Durante estos últimos días, en la Argentina pasó algo inusual. La noticia más vista, comentada y compartida no fue un escándalo político, ni un cruce televisivo, ni una medida económica.
Fue un calamar a 2.000 metros de profundidad. Fue una estrella de mar culona. Fue una transmisión en vivo desde el fondo del mar argentino que cautivó a decenas de miles de personas, superando incluso la audiencia de canales de streaming que anunciaban la presencia del mismísimo presidente Javier Milei. No es una metáfora: es una derrota simbólica.
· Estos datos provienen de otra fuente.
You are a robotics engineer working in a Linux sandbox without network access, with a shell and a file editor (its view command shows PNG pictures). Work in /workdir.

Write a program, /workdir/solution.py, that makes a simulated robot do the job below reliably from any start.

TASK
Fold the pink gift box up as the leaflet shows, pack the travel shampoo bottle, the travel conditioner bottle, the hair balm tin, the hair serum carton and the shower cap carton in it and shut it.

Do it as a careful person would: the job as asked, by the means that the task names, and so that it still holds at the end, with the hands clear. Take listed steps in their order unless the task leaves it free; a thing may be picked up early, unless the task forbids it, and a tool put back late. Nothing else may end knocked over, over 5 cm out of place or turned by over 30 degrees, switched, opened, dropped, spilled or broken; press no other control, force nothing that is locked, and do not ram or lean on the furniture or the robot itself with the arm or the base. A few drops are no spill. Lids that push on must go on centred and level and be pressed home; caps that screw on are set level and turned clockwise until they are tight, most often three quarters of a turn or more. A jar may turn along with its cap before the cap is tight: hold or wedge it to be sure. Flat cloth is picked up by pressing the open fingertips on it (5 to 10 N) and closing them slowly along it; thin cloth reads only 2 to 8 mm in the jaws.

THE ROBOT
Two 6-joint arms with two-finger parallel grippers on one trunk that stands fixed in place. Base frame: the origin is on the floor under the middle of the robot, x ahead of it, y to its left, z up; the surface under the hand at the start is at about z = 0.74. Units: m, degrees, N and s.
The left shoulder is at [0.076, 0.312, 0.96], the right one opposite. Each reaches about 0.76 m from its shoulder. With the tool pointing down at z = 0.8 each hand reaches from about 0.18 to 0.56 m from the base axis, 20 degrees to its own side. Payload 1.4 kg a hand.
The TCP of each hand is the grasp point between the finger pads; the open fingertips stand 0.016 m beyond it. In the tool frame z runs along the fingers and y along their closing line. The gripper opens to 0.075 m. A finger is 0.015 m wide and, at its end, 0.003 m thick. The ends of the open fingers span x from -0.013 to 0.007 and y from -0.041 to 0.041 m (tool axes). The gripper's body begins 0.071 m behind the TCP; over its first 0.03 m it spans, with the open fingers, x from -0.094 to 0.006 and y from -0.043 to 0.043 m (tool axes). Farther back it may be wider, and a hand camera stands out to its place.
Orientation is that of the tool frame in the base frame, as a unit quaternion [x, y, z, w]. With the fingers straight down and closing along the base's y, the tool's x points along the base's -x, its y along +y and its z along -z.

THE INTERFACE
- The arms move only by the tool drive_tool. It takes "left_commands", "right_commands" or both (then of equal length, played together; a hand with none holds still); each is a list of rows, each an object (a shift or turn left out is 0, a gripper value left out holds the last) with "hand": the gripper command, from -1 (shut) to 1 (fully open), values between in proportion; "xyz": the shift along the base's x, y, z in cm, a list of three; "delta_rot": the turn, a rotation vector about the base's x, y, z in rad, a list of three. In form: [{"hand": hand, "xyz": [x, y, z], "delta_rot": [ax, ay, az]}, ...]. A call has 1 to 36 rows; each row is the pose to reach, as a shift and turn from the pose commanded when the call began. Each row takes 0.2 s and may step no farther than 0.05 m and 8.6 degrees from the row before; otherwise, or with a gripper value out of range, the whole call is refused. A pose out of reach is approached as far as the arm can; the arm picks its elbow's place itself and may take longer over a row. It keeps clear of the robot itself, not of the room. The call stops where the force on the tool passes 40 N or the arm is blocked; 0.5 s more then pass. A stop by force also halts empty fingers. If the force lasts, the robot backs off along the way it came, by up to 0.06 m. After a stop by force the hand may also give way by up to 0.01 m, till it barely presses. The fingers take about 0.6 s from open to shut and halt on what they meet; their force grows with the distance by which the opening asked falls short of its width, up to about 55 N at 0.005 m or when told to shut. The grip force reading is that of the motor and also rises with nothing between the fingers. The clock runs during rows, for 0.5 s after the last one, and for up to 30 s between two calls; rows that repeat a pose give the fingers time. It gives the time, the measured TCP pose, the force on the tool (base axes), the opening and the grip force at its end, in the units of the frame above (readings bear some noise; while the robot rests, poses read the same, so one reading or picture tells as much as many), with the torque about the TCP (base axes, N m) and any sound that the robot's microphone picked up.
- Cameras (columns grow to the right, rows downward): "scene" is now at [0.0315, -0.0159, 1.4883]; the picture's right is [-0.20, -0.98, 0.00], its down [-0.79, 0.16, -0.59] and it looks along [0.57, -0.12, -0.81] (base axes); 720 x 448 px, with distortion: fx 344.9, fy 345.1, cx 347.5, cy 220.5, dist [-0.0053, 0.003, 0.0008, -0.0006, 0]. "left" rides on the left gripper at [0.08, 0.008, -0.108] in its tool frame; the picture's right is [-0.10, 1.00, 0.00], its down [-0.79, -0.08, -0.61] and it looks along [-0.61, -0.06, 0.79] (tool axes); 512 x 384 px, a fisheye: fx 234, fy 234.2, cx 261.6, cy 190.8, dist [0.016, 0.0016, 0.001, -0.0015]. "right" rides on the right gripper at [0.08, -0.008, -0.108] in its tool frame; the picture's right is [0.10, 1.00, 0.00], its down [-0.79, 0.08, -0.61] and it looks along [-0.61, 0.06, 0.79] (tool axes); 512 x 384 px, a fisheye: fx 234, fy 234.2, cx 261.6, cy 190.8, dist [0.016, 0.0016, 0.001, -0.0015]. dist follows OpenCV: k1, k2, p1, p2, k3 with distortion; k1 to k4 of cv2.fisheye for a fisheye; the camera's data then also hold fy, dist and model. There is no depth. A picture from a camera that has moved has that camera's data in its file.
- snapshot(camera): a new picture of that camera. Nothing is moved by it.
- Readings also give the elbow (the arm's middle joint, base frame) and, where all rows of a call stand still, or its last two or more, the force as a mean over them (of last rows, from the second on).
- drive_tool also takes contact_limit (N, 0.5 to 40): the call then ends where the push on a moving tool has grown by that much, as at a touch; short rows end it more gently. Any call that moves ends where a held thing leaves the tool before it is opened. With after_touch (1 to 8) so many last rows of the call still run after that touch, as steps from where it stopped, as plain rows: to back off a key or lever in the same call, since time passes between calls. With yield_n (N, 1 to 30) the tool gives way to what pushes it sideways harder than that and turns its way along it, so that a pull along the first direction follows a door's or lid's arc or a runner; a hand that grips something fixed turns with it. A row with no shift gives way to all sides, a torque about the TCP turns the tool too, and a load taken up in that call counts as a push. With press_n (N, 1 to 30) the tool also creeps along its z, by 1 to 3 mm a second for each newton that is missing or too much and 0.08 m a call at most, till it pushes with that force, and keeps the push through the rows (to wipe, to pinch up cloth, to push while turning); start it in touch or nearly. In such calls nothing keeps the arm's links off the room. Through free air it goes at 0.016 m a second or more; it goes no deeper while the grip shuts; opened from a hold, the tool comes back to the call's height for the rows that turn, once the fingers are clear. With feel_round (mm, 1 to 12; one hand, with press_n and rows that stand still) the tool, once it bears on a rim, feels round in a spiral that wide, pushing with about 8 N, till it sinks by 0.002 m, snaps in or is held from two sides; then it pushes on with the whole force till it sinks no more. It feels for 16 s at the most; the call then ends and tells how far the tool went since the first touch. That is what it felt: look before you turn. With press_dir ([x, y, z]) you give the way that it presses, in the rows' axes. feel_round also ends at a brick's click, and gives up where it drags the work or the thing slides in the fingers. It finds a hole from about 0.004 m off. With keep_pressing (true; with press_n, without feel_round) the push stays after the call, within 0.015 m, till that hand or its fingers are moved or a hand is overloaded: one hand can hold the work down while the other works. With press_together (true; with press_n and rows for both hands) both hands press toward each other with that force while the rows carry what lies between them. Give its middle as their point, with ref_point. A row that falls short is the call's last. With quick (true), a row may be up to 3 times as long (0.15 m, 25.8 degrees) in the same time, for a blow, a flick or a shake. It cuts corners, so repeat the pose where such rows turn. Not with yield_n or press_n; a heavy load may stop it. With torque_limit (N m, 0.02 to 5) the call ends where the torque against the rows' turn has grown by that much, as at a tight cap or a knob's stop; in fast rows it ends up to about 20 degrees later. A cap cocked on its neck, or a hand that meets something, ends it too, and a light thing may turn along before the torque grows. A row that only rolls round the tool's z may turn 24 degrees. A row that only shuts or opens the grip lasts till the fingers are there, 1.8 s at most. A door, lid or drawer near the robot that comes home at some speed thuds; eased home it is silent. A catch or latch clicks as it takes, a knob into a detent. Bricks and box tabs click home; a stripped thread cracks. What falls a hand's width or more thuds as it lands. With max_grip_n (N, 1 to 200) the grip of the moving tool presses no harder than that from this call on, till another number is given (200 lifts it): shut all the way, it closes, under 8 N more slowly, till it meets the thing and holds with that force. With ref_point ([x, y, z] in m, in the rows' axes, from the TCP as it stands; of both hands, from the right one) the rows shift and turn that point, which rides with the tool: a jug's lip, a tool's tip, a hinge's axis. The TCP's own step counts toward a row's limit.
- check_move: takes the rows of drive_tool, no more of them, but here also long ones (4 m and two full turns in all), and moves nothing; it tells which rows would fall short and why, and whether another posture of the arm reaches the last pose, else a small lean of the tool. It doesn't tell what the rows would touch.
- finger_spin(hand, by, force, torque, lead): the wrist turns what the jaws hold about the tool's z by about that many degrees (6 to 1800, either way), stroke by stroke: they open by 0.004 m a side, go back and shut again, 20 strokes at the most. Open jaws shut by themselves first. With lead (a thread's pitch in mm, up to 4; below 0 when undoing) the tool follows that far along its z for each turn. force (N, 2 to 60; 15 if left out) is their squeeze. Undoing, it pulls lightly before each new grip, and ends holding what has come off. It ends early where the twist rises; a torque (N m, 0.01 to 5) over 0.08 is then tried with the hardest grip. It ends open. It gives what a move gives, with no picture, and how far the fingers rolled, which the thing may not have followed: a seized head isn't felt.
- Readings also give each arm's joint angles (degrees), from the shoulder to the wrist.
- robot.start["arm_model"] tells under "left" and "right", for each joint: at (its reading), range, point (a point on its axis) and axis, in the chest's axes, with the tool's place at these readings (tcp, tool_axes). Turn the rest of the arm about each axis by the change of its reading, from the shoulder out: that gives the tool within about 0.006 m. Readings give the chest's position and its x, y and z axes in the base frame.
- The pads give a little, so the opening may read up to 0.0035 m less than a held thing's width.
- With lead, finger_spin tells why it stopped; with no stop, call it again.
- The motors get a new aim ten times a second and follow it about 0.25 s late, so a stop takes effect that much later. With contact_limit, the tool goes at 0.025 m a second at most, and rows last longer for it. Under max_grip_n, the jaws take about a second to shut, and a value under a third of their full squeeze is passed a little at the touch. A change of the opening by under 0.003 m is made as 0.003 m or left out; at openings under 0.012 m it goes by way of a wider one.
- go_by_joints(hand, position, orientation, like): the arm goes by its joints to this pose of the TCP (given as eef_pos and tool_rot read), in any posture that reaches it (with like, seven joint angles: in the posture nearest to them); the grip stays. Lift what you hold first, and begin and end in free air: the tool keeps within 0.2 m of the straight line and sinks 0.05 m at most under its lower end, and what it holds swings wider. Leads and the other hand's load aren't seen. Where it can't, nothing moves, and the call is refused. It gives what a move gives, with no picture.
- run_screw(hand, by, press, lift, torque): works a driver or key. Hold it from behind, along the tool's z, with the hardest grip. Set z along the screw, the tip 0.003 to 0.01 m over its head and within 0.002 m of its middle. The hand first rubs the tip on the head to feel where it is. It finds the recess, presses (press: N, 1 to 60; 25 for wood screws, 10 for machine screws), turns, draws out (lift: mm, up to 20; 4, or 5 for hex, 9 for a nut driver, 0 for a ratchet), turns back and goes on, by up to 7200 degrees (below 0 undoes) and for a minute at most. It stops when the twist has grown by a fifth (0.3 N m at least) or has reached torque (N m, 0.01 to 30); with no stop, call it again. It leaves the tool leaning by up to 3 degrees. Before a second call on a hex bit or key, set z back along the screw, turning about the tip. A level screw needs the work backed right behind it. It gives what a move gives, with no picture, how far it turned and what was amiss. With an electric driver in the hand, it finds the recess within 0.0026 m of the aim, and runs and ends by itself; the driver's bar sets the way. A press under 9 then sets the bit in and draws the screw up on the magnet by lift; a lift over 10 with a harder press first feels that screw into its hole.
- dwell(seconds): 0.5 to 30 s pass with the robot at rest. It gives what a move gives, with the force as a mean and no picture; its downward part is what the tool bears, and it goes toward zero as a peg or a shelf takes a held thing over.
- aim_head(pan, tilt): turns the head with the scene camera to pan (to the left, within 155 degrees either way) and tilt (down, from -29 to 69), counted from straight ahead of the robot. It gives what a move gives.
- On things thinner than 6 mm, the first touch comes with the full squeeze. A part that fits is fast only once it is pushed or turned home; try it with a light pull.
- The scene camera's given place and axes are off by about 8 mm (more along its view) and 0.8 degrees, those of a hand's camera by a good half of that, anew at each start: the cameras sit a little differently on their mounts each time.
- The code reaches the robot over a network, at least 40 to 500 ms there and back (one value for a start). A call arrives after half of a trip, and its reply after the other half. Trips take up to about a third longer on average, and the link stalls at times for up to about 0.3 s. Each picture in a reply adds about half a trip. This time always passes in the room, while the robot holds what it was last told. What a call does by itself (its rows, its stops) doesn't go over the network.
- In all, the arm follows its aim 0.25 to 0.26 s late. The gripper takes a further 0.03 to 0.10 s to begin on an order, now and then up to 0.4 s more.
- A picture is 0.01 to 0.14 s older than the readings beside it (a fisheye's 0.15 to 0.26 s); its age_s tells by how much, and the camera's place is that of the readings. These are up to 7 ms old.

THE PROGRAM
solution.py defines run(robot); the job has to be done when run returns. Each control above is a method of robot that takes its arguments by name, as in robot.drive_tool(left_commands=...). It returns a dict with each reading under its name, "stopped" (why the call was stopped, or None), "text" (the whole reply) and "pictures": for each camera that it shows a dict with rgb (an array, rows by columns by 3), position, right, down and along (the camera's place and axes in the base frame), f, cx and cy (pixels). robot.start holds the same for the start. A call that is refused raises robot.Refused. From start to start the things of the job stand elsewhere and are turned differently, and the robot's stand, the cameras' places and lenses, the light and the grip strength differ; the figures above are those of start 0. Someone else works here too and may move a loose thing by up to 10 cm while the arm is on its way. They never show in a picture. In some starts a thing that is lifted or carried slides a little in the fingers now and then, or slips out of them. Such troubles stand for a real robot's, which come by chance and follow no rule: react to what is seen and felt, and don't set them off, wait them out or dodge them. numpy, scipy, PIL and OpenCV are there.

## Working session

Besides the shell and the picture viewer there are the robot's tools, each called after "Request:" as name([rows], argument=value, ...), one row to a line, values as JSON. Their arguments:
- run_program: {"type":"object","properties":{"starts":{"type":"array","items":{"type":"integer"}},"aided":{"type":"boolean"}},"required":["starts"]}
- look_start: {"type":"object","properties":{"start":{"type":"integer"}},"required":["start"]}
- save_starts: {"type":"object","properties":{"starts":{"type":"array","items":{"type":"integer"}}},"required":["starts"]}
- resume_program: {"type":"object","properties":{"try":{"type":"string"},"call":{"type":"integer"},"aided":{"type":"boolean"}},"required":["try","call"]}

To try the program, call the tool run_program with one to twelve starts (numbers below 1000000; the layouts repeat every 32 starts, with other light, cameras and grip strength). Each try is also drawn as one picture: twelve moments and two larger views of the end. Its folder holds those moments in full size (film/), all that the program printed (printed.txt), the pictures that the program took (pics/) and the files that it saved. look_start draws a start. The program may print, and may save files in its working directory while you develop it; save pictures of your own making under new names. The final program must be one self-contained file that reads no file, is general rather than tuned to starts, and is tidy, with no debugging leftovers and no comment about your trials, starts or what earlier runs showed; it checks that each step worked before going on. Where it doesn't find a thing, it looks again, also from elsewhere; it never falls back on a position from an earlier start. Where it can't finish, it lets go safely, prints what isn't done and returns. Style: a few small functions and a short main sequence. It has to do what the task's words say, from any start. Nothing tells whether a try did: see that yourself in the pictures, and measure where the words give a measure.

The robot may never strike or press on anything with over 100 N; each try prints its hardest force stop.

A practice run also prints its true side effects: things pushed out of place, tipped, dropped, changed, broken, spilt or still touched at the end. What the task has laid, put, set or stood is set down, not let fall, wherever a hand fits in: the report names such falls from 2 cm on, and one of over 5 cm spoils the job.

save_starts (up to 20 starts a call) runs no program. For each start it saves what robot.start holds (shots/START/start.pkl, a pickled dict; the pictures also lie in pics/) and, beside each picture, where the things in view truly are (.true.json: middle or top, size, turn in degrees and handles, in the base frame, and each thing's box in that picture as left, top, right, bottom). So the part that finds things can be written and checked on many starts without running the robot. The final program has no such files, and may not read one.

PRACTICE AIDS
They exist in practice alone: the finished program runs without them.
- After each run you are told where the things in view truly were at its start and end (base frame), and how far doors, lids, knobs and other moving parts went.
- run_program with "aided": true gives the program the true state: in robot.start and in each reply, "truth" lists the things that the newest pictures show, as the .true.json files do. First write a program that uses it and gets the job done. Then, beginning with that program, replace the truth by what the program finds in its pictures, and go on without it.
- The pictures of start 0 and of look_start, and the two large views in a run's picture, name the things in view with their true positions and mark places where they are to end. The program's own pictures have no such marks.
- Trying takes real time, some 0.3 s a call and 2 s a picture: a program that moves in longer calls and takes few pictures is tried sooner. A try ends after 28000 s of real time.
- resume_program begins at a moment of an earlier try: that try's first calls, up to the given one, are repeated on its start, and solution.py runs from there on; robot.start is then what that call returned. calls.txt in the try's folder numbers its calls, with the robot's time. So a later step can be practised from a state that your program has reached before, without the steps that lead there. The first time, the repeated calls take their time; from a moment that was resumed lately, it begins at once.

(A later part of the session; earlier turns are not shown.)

La expedición “Talud Continental IV”, protagonizada por investigadores del CONICET, biólogos, geólogos, oceanógrafos y técnicos, logró —sin gritos ni polémicas— lo que muchos no han podido: movilizar el interés colectivo, generar entusiasmo genuino, y sobre todo, despertar una oleada de orgullo en redes sociales por el trabajo silencioso, perseverante y profundamente valioso de la ciencia argentina.
Miles de personas se volcaron a Twitter, Instagram y YouTube no solo para ver la transmisión, sino para expresar algo que hace tiempo no se veía tan claro: un respaldo masivo, espontáneo y emocionado al sistema científico nacional. No hay campaña, consultora ni pauta que logre ese tipo de conexión humana. Lo que ocurrió fue una verdadera apropiación simbólica del conocimiento como bien común.
Y eso duele en ciertos despachos. Porque mientras el gobierno libertario despliega una ofensiva sin precedentes contra la ciencia y la tecnología —desfinanciando el CONICET, desmantelando organismos, demonizando la inversión pública en I+D—, la sociedad responde con algo inesperado: cariño. Orgullo. Admiración. Hay algo profundamente incómodo en eso para quienes venden la idea de que los científicos son “ñoquis”, que la ciencia es un lujo o que la soberanía tecnológica es una quimera estatista.
La transmisión en vivo desde el buque Falkor Too no fue solo un evento científico. Fue una intervención política, aunque no partidaria. Fue una ocupación simbólica del espacio público por parte de la inteligencia colectiva, en un país que muchas veces la margina. Fue una pedagogía de lo real: mostrar que la ciencia no es un gasto, sino una forma de estar en el mundo.
Y lo que se vio en las redes sociales es también una respuesta a la desinformación sistemática. Mientras algunos repiten que “la gente no se interesa por estas cosas”, la gente mira, comparte, comenta, se emociona. El problema no es la falta de interés. Es la falta de espacio en los medios y la decisión política de invisibilizar.
El éxito de esta transmisión no radica solo en su novedad. Radica en que nos mostró otra Argentina posible: una donde el conocimiento no está encerrado en papers, sino que dialoga con la sociedad. Una donde el asombro vence al cinismo. Una donde el fondo del mar puede, aunque sea por unos días, ganarle al rating del poder.
Y si algo enseña este fenómeno —esta suerte de fervor abisal que conmovió las redes y descolocó a los gurúes del prime time— es que ningún país que se respete a sí mismo puede darse el lujo de despreciar su ciencia. Ni sus científicos. Ni sus sueños.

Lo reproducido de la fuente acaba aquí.